Implementing the Report

Audience questions focused on implementing the report's conclusions and recommendations. Calling the issue of rural poverty as important as that of debt relief, Al-Sultan noted the difficulty of getting rural agricultural programs onto the agenda of developing countries' governments. But he also noted that, after a long period of budgetary restraint, some developed countries have a renewed interest in foreign development aid.

A full discussion period followed the report's presentation. John Westley of IFAD began by announcing that the report (which had been presented two days earlier to United Nations officials) would also be presented to several donor countries in the next weeks and then to aid recipient countries.

"If we continue our short-term view, more people will die."Peter McPherson, President, Michigan State University; co-chair of the Partnership to Cut Hunger in
Africa

Asserting that agricultural aid has been neglected inadvertently in foreign aid budgets of the last decade, Peter McPherson called for an "NIH-like" professional approach to the problem of increasing agricultural productivity worldwide. McPherson said that U.S. Secretary of State Colin Powell is deeply interested in African affairs and will be receptive to such an approach. "The technological capabilities for food production are just exploding," said McPherson. "But if we continue our short-term view, more people will die."

David Beckmann announced that a recent Bread for the World survey showed that 83% of the American public wants the U.S. government to support the effort to halve global poverty by 2015–and is willing to pay $50/person annually to accomplish it. He said that $4 billion in additional and effective poverty reduction assistance ($1 billion more from the United States) would ensure reaching that goal, and he added that he is hopeful both the Bush administration as well as Senator Jesse Helms (R-NC) will be open to this initiative. "We need institutional reforms, too, said Beckmann, "but money is a clear sign of will to alleviate this problem."

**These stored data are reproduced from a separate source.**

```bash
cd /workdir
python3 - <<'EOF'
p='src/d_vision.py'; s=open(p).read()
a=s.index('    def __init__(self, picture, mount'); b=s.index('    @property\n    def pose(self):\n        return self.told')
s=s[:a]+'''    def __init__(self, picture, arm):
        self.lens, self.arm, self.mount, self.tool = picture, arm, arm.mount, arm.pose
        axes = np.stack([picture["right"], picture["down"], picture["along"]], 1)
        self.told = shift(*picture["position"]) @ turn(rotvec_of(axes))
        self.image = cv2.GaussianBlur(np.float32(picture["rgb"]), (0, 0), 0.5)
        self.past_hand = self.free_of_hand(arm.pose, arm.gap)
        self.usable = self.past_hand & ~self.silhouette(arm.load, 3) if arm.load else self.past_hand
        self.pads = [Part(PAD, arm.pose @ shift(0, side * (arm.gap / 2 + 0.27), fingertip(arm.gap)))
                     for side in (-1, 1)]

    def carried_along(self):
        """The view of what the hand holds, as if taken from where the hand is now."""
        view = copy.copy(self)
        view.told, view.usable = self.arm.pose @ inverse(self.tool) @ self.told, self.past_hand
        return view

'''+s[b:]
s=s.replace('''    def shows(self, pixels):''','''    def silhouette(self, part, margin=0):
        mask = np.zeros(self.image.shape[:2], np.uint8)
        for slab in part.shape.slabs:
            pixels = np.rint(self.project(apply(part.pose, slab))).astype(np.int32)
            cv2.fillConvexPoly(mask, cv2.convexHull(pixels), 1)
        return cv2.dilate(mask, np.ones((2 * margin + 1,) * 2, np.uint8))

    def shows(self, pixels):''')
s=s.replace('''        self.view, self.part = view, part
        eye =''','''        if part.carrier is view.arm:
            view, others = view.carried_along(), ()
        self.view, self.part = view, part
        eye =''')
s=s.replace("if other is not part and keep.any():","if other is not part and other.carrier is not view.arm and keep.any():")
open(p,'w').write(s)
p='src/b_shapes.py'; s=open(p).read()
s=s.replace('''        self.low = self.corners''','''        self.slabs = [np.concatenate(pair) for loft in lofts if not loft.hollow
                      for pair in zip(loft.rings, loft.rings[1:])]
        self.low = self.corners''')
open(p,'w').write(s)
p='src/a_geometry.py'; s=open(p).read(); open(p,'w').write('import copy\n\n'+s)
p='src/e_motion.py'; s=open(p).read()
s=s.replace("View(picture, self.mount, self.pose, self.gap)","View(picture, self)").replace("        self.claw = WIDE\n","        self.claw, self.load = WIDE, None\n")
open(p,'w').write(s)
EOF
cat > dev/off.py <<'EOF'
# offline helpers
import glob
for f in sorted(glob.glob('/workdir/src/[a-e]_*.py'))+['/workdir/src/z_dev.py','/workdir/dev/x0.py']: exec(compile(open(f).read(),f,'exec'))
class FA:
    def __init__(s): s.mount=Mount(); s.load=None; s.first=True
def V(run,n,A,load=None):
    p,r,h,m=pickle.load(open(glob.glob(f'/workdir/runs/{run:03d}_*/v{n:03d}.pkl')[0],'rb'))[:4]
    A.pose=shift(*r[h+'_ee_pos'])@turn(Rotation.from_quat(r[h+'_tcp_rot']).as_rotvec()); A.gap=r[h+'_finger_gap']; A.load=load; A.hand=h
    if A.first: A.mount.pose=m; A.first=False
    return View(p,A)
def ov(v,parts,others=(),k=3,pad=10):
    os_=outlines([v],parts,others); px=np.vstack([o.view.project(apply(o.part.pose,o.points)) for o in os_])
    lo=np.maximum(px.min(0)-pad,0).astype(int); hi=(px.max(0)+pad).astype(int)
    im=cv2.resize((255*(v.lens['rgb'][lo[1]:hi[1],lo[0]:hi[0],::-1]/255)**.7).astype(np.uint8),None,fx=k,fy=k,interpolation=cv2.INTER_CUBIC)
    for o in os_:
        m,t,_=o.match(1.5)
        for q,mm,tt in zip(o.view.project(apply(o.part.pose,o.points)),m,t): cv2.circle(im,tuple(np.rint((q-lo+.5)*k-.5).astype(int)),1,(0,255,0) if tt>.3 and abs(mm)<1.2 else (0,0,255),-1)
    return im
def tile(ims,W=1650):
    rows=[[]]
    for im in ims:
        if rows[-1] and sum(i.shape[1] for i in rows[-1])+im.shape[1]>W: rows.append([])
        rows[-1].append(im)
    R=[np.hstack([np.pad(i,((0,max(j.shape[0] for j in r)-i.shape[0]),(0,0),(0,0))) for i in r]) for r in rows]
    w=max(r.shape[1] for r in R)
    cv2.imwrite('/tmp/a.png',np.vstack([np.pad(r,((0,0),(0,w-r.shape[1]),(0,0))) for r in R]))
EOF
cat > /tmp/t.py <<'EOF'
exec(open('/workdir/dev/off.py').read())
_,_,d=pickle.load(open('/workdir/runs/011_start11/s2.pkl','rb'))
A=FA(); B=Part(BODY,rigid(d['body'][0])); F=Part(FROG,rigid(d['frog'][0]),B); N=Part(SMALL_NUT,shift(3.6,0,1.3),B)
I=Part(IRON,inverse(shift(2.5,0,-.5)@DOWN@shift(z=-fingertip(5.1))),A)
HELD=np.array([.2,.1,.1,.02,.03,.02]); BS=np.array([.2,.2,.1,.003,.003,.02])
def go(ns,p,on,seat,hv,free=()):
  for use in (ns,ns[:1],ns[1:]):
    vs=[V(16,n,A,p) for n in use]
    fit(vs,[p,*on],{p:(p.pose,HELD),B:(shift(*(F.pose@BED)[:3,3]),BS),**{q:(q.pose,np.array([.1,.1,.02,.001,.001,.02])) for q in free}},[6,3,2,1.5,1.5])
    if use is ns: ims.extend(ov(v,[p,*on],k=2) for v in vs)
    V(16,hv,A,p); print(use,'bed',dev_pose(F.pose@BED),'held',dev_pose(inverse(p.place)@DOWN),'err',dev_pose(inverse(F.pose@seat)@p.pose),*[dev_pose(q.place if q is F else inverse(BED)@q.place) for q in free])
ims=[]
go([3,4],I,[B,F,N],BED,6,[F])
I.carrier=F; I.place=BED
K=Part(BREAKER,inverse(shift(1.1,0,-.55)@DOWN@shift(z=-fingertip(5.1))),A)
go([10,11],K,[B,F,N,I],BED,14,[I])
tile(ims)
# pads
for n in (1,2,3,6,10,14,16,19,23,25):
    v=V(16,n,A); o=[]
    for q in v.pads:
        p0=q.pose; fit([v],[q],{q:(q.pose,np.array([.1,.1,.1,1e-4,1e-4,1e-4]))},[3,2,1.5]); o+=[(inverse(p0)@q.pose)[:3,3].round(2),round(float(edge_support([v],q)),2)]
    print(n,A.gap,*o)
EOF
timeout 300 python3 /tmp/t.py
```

Rajul Pandya Lorch called the IFAD report the clearest and most compelling report to date on rural poverty and how to eradicate it. However, she was pessimistic–given the intractability of global rural food insecurity–that the Millennium Summit goal could be reached. Pandya Lorch noted that food insecurity is entrenched in Asia and has doubled in sub-Saharan Africa since the 1970s. She also cited urbanization, HIV/AIDS, and globalization as major developments that could block poverty eradication efforts.

"Looking for Openings"

Responding to audience questions, Beckmann said that the IFAD report's proposals were entirely consistent with President Bush's platform of "compassionate conservatism." And he defended his openness to working with Senator Helms, saying that Helms' staff members have told him the Senator wants to reform the U.S. Agency for International Development, not eliminate it. "I'm hopeful, not optimistic," said Beckmann. "We're looking for openings."

George McGovern echoed Beckmann's optimism and added that there has never been a better time to launch an effort to eradicate poverty. McGovern said that, while $16 billion in productivity is lost annually because of world hunger, $6-8 billion yearly would end it. "There is a real possibility that the kind of interesting common sense proposals heard today could be sold to the U.S. government and my UN colleagues," added McGovern.

All participants agreed with Pandya Lorch that, while foreign aid is welcome, the real goal is agricultural self-sufficiency for developing countries. She added that there must be a strong element of community participation from the beginning in any new program of agricultural assistance. Wesley of IFAD said that the report will be presented to aid-recipient countries precisely to generate such self-initiative. Beckmann concluded by lauding the IFAD report's case studies highlighting programs that increased productivity and political empowerment for the world's poor. He said that groups representing the poor must push from below for poverty reduction strategies that are not business as usual.